Ceremony honors Maria Goeppert-Mayer, legacy of UChicago physics

The late Maria Goeppert-Mayer was a pioneering scientist at the University of Chicago and Argonne National Laboratory whose research on the structure of atoms earned her the Nobel Prize in Physics.

The Division of the Physical Sciences recently celebrated her legacy, with students, faculty and University leaders packing the Kersten Physics Teaching Center to attend a ceremony celebrating Goeppert-Mayer and the history of physics research at the University of Chicago.

Prof. Young-Kee Kim, chair of the Physics Department, emphasized the importance of commemorating exceptional women in science. Goeppert-Mayer’s accomplishments are represented in an exhibition outside a first-floor lecture hall in Kersten that is now named in her honor.

“We have always stereotyped—you think of physicists or scientists and have Einstein or that kind of figure” in mind, Kim said. With the new Goeppert-Mayer exhibition and lecture hall, Kim said, “if a student comes to the University of Chicago to study physics, they’ll see her face a thousand times, which will help them to rid themselves of stereotypes.”

A theoretical physicist, Goeppert-Mayer was on the UChicago faculty from 1946 to 1959 as part of the Institute for Nuclear Studies (later the Enrico Fermi Institute) and also worked at Argonne. In 1948 she published her first paper explaining nuclear shell structures—how neutrons and protons were structured within atomic nuclei—research that earned her a share of the 1963 Nobel Prize.

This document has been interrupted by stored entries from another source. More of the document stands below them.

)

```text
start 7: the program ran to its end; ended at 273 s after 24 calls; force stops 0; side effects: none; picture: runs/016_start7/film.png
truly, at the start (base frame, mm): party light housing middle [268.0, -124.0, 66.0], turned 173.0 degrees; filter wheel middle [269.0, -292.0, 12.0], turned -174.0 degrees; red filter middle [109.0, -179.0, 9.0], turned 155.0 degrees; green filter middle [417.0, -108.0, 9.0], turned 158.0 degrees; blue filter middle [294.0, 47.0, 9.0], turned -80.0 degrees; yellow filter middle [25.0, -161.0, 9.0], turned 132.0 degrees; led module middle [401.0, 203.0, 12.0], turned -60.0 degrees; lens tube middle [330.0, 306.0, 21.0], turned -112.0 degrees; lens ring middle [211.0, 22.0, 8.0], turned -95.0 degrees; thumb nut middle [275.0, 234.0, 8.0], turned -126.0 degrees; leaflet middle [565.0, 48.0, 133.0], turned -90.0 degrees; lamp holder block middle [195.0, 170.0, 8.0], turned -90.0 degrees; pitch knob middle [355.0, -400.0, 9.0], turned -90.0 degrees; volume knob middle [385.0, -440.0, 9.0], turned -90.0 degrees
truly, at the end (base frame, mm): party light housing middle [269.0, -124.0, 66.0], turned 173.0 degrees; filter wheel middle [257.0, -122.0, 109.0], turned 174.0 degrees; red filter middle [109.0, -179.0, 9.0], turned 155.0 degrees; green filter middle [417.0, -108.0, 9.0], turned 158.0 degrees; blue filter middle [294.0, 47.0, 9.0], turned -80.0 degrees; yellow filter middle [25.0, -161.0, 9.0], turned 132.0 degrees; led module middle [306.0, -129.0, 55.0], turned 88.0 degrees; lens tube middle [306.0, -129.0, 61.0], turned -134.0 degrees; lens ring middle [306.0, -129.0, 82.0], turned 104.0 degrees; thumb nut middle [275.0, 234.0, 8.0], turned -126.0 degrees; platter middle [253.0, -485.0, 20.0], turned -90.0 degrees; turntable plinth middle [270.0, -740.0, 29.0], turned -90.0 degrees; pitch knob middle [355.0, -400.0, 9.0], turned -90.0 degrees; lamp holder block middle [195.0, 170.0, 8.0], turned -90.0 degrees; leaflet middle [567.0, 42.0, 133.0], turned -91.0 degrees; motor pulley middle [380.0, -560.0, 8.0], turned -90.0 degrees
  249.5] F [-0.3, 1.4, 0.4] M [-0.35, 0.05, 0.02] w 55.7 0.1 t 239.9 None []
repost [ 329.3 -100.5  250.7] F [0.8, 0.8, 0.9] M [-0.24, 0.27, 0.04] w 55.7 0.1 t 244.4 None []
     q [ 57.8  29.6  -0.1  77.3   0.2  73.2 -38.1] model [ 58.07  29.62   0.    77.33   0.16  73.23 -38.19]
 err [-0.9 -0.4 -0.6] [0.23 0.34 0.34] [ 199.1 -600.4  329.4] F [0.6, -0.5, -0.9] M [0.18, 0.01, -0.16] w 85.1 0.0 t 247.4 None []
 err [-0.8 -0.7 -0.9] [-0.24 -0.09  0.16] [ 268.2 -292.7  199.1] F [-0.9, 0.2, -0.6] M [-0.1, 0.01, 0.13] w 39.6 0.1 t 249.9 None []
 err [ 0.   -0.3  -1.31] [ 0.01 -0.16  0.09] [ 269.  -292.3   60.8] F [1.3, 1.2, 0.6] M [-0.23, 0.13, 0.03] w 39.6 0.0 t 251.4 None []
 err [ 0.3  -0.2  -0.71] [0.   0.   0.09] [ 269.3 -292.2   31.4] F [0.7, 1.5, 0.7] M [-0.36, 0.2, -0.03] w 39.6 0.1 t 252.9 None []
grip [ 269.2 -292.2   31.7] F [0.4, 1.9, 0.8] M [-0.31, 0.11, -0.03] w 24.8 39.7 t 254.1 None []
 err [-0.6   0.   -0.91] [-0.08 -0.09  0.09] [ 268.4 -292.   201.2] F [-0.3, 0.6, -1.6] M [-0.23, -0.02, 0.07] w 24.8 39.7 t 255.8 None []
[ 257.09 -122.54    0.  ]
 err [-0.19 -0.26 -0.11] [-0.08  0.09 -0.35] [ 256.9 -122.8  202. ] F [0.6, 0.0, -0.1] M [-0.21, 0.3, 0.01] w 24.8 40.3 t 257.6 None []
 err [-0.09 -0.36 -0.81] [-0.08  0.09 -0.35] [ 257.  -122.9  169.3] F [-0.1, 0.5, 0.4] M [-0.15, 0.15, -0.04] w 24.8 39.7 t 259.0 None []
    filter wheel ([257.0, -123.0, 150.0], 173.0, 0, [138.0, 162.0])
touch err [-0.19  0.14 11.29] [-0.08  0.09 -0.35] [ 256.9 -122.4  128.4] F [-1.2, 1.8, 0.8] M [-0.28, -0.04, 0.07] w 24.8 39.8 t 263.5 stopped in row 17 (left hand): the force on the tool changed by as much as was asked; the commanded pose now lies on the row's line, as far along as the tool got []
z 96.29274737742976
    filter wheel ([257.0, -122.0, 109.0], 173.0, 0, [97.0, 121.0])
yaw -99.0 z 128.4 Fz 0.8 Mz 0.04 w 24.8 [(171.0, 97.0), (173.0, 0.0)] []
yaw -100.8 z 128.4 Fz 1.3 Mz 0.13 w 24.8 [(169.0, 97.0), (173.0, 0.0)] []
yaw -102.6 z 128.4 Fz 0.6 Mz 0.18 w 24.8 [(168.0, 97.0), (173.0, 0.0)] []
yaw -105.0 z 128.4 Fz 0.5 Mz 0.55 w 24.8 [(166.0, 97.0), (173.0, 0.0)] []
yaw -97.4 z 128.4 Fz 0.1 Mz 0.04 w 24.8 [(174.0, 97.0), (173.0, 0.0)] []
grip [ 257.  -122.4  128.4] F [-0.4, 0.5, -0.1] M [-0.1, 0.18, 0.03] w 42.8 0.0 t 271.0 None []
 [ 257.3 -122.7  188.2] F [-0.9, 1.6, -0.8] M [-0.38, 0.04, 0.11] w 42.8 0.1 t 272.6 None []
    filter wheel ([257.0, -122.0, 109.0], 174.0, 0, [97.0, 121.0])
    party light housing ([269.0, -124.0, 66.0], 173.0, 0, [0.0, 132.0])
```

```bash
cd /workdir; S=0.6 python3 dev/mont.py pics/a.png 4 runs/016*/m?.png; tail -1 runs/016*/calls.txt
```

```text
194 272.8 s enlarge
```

Since the inception of the Nobel Prize in Physics, 29 of the 203 winners have been associated with the Physical Sciences Division at the University of Chicago. But only two of those 203 winners of physics’ top prize have been women: Goeppert-Mayer as well as Marie Curie, who received the award in 1903.

Edward “Rocky” Kolb, dean of the Division of the Physical Sciences, said Goeppert-Mayer’s legacy will be celebrated again next fall when the lecture hall is completed and the first lecture held in her honor.

“This will acknowledge not only her work but will also celebrate and inspire women in the sciences,” he said.